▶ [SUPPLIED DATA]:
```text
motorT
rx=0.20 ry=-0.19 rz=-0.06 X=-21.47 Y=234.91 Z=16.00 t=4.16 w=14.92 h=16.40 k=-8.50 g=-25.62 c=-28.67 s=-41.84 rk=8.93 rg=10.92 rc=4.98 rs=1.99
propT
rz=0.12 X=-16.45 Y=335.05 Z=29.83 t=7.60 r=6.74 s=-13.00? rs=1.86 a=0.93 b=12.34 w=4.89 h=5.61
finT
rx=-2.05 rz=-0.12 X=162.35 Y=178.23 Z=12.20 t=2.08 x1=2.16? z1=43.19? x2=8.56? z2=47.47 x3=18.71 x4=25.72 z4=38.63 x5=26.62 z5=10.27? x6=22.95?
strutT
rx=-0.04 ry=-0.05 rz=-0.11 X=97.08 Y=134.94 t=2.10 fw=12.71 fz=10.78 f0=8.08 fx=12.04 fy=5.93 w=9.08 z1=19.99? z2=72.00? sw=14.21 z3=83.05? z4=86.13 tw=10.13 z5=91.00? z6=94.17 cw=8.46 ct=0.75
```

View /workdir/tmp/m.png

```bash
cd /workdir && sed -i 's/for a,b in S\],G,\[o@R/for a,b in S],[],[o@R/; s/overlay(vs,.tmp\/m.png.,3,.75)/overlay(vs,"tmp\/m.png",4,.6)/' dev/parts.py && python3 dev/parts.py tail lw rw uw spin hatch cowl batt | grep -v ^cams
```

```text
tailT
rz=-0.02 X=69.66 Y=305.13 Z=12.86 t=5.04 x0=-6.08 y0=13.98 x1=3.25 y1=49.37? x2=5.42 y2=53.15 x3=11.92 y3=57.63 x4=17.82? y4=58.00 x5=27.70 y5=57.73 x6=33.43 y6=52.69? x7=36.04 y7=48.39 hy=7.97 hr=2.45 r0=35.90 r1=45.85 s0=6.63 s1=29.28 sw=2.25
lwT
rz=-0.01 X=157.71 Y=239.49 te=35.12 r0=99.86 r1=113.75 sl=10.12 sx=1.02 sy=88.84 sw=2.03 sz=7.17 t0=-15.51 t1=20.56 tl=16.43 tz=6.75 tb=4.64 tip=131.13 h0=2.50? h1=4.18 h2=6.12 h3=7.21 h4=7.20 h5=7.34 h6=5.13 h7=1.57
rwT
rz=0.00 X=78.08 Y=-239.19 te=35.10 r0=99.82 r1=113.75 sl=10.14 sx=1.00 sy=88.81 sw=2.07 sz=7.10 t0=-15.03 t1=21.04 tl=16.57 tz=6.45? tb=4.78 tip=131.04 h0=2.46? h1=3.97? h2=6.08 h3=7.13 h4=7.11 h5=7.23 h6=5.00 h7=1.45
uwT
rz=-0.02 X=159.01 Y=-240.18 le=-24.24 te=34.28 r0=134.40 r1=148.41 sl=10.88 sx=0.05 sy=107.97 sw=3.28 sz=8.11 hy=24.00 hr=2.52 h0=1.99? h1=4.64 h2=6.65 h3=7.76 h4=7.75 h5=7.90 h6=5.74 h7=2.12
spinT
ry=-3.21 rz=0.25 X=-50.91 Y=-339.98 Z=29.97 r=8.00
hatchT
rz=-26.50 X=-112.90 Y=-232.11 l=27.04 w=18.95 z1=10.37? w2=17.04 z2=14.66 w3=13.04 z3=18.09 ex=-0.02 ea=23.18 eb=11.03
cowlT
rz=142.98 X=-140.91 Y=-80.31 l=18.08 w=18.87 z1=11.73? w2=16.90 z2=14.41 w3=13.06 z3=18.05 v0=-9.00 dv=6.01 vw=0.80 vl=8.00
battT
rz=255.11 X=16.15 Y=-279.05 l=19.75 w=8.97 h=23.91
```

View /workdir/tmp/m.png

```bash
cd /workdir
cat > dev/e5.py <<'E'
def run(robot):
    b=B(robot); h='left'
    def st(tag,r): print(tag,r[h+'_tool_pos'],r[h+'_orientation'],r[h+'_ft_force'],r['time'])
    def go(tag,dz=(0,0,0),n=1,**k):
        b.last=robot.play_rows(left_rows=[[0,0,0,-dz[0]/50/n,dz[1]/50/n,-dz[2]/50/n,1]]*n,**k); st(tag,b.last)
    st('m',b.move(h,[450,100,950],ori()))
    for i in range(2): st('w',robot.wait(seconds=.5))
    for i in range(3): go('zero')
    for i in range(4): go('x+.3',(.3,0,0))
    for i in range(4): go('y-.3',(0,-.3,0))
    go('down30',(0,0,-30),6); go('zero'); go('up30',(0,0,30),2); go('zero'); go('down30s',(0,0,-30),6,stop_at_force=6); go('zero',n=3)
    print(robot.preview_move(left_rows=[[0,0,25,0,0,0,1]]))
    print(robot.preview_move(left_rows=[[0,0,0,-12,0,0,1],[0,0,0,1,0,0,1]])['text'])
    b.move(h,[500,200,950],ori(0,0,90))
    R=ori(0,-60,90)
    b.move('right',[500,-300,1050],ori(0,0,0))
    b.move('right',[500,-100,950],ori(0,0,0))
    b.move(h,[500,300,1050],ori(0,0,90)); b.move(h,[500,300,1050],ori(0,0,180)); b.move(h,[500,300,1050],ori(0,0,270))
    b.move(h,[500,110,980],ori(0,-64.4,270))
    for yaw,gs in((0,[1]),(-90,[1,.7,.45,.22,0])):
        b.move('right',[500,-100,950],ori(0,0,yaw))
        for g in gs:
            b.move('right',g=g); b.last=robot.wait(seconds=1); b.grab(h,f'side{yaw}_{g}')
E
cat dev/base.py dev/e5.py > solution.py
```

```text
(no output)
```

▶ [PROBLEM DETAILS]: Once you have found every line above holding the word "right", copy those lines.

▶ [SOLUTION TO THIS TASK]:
    b.move('right',[500,-300,1050],ori(0,0,0))
    b.move('right',[500,-100,950],ori(0,0,0))
        b.move('right',[500,-100,950],ori(0,0,yaw))
            b.move('right',g=g); b.last=robot.wait(seconds=1); b.grab(h,f'side{yaw}_{g}')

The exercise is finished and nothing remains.